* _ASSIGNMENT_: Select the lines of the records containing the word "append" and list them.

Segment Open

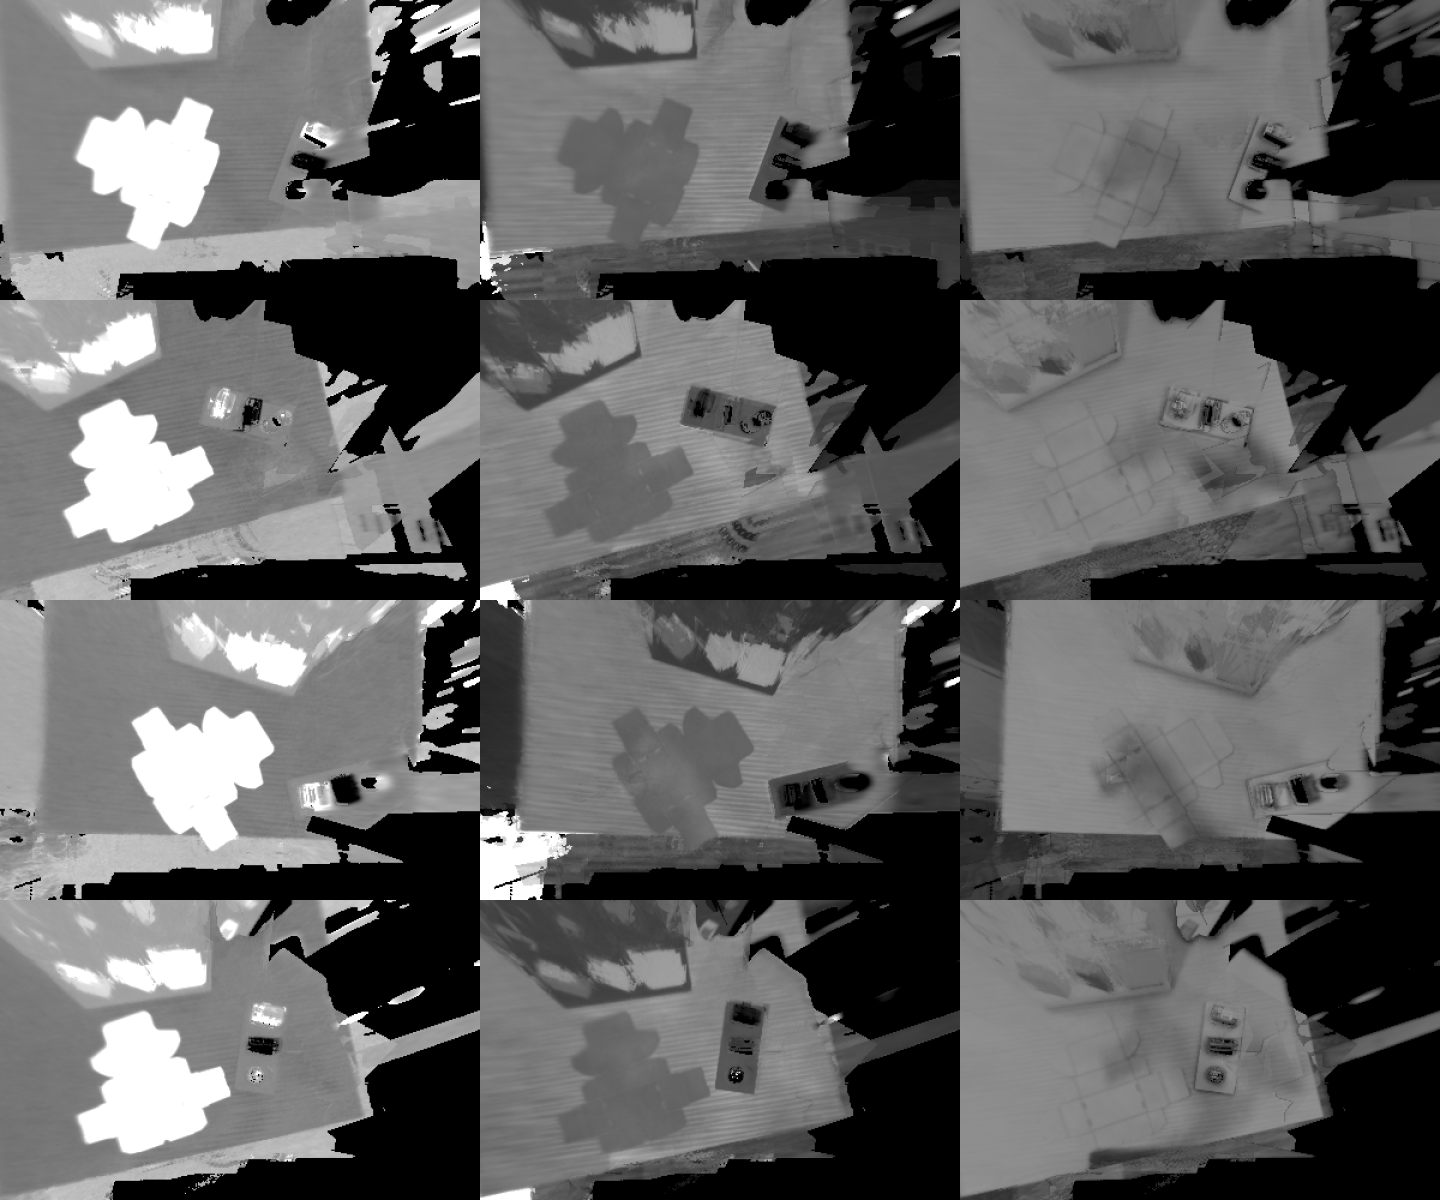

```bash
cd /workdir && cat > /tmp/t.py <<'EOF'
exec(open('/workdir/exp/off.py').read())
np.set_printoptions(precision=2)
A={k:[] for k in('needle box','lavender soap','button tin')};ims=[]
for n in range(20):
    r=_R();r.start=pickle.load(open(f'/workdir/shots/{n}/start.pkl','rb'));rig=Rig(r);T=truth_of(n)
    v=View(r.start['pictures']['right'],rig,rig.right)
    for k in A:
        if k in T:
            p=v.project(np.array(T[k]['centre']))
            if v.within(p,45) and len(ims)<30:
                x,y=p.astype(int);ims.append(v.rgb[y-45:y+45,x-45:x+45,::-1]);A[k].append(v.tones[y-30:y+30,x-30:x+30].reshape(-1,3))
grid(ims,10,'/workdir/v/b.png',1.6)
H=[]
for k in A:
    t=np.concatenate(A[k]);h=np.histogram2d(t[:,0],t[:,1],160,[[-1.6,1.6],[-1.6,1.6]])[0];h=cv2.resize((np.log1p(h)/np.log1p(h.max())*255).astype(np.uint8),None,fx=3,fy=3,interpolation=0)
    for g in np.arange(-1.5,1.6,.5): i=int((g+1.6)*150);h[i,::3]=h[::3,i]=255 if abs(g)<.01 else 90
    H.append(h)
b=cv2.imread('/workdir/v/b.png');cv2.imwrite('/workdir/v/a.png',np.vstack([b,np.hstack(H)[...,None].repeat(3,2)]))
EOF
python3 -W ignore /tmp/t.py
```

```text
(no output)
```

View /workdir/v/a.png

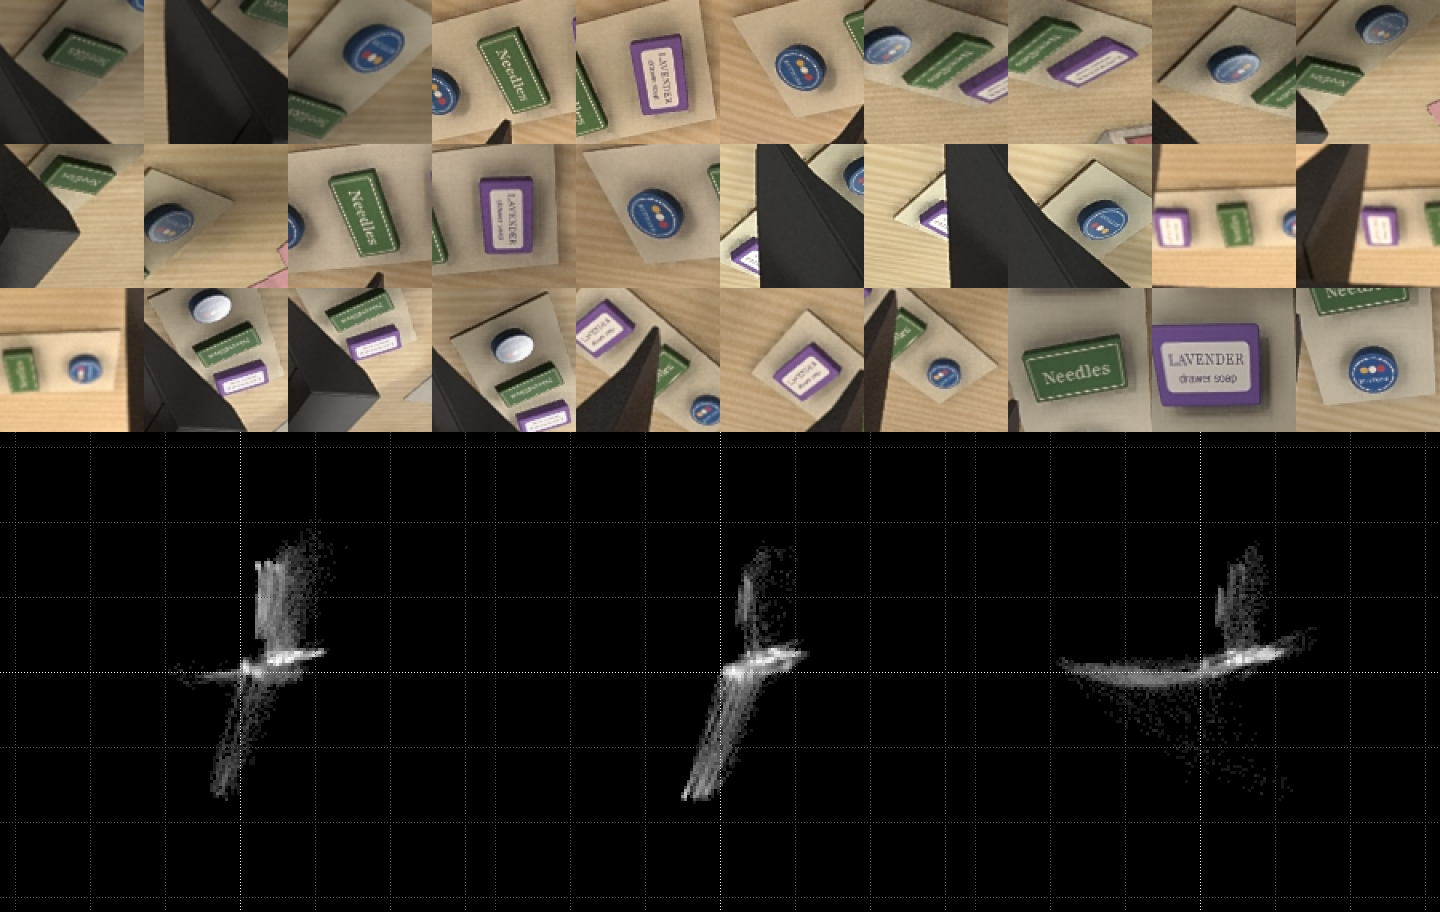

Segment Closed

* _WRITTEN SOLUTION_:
                x,y=p.astype(int);ims.append(v.rgb[y-45:y+45,x-45:x+45,::-1]);A[k].append(v.tones[y-30:y+30,x-30:x+30].reshape(-1,3))
    H.append(h)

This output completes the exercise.